How about in extra time, the GK can’t use their hands? It would probably be very difficult for a professional GK to suddenly change their entire style of play like that, so maybe add an extra substitution to allow teams to replace the GK with another center back when extra time starts.

Then play 15 minute periods until someone wins. At some point, maybe after three or four periods, even with extra substitutions, player safety would demand that you stop the game and just flip a coin, but I imagine it would be rare for a game to still be tied after one extra period and extremely rare to need more than two.

Or rather cynically, the “wrong team” won way too many times.

Or maybe they can only use their hands in the 6-yard box instead of the 18? That would make corners much more dangerous, as well as crosses of all kinds, while still giving a goalkeeper a chance of saving a shot.

I do like the requirement limiting the number of defensive players. Maybe each team has to have at least one or two players on the attacking side of the field during extra time (so basically the attacking team will always have at least a man advantage).

Both of these changes should reduce the likelihood of spot-kicks as the tie-breaker, but perhaps they are against the rules of the OP since they don’t outright eliminate them.

Reducing them is fine by me, although elimination should be the goal.

Penalties might not be to everyone’s liking, but they’re the best option available. The problem is the assertion that penalties are a coin toss, they are not.
The teams who practice them most and the players who can handle pressure better generally win.

A golden goal rule just makes extra time even more defensive and negative.
It’s a fascinating aspect of the game when you have one team playing for penalties and the other preferring to try to score before the end of 120 mins.

I really don’t understand this. A golden goal without penalties should not be any different than the current setup.

It makes teams super nervous, because a goal against them and that’s it, literally game over. So none of them will push forward and the game drags out into a really boring defensive pass-about. Trust the people that have watched it, it was a disaster.

Right, but that was in a situation where there were still penalties after O/T.

It’s weird, because in hockey, which has sudden death, you don’t really see that sort of sit back and wait strategy. I guess that’s because hockey is a much more offensive-minded game.

This, exactly. The Golden Goal was used by FIFA for about 10 years (1993-2002), if Wiki is correct. And penalties could still decide the match, if no golden goal was scored.

I still maintain that if the match is determined solely by a Golden Goal, both teams would attack just as they would throughout the game in a tied match.

It was the same with penalties, but worse. Penalties came after golden goal, now golden goal has been dropped but penalties remain. There’s your answer.

How can you not like penalties? Terry hitting the post, Anelka and Morata visibly nervous and going to miss, Pirlo epic Panenka, Bonucci cool as cucumber.
You really should be able to hit the target if you’re a competent, not even professional, player. Fair enough if the keeper saves it. So they’re good fun watching how many bottle it, as well as being the logical conclusion to a draw.

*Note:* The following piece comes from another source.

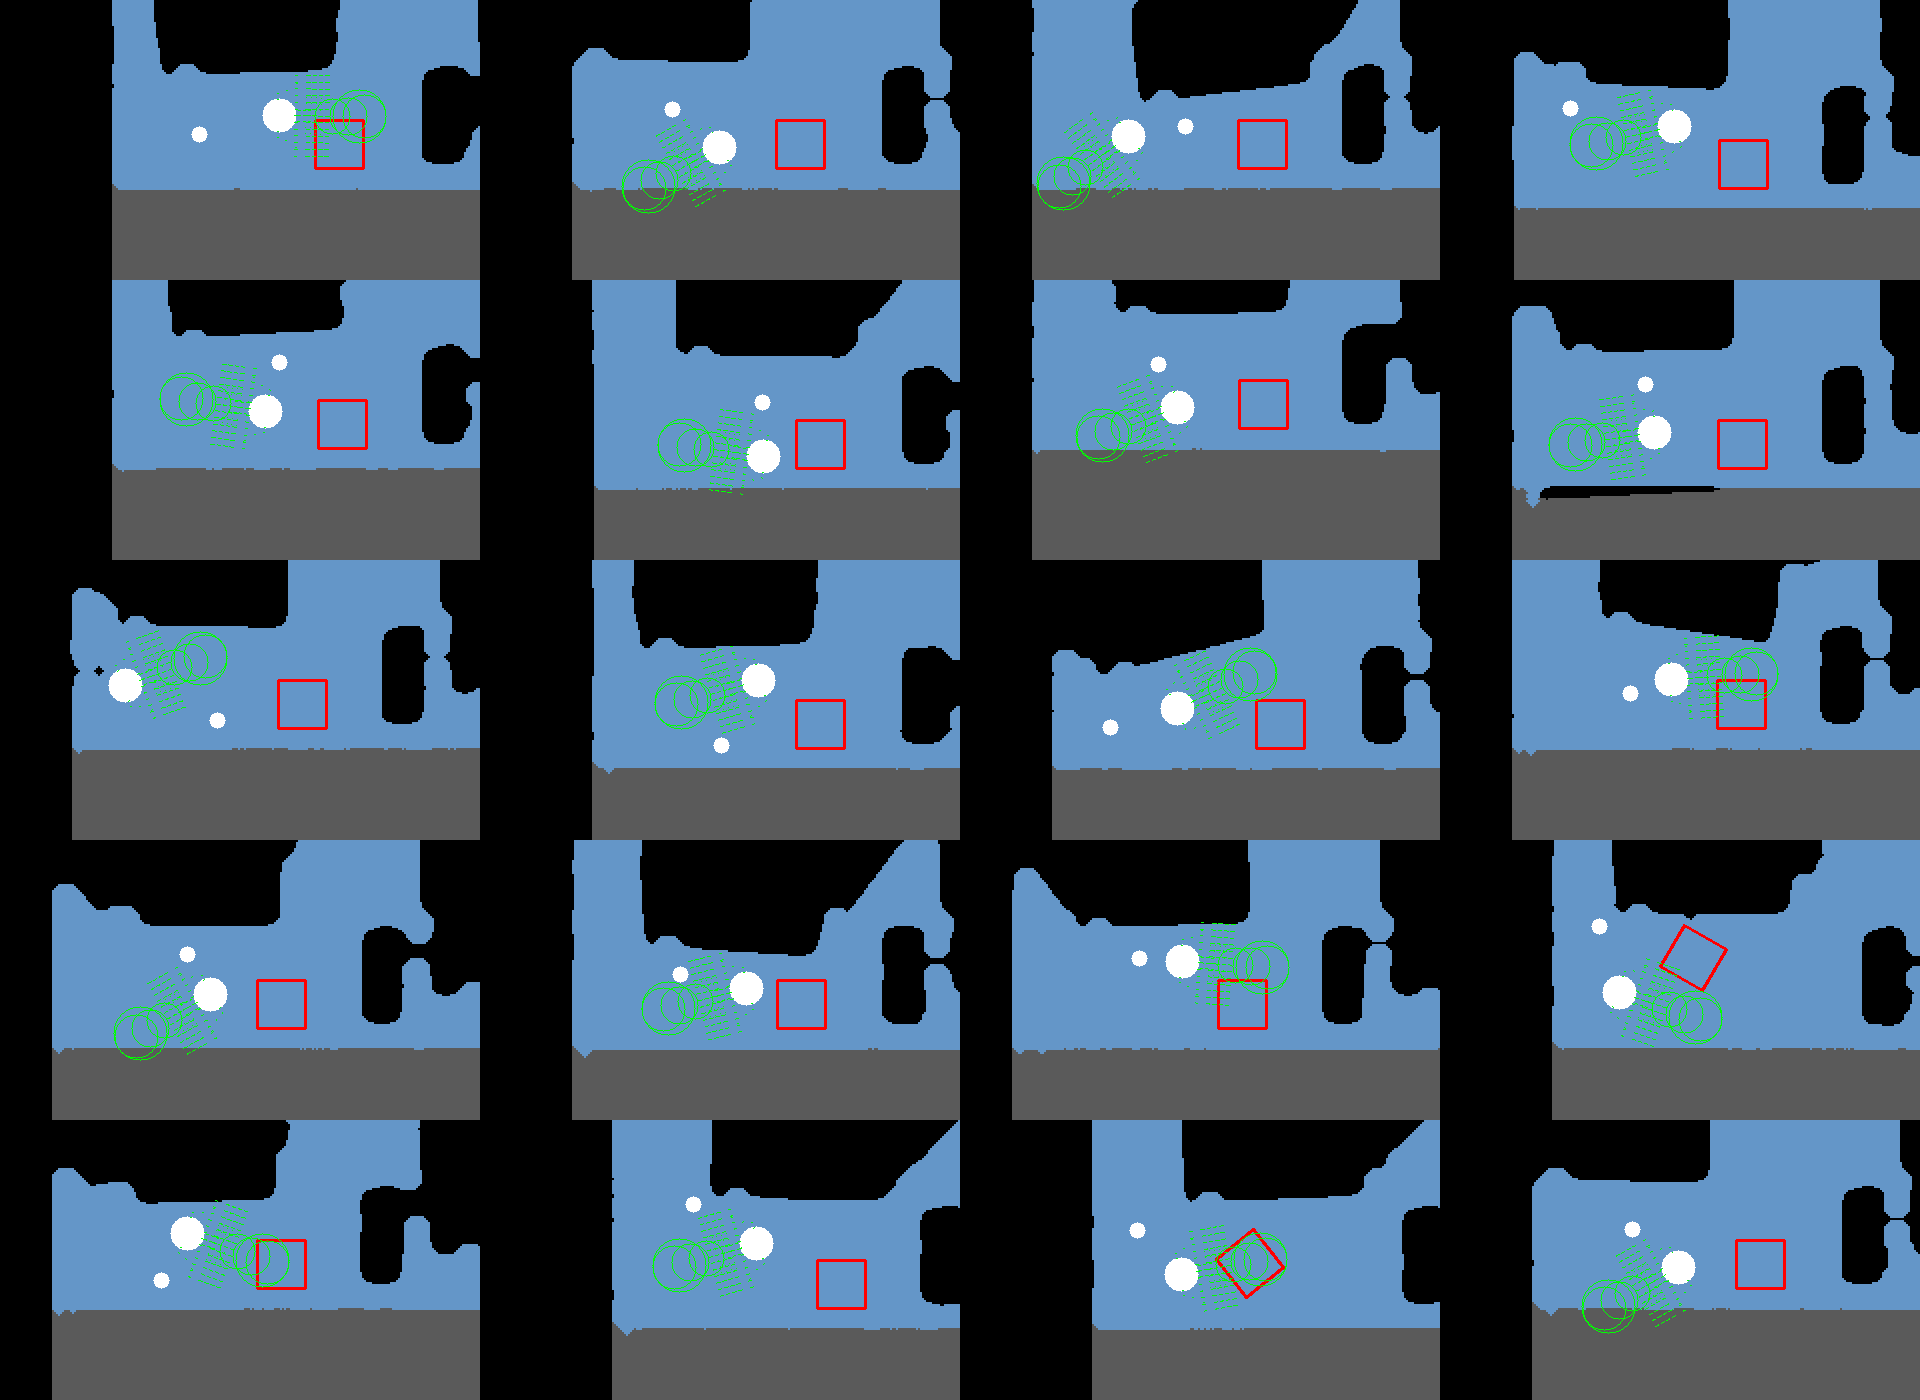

I would use a rule I call “Last goal wins”. That is, it the two teams are tied after regulation, they play the extra time, and then if they are still tied, the winner is determined by the team that has scored last.
While this rule doesn’t solve a 0-0 final score, which would need to be decided by penalty kicks, I think it would incentivize teams to be more proactive in trying to score goals, rather than defending a tie and hoping to win the penalty kicks lottery.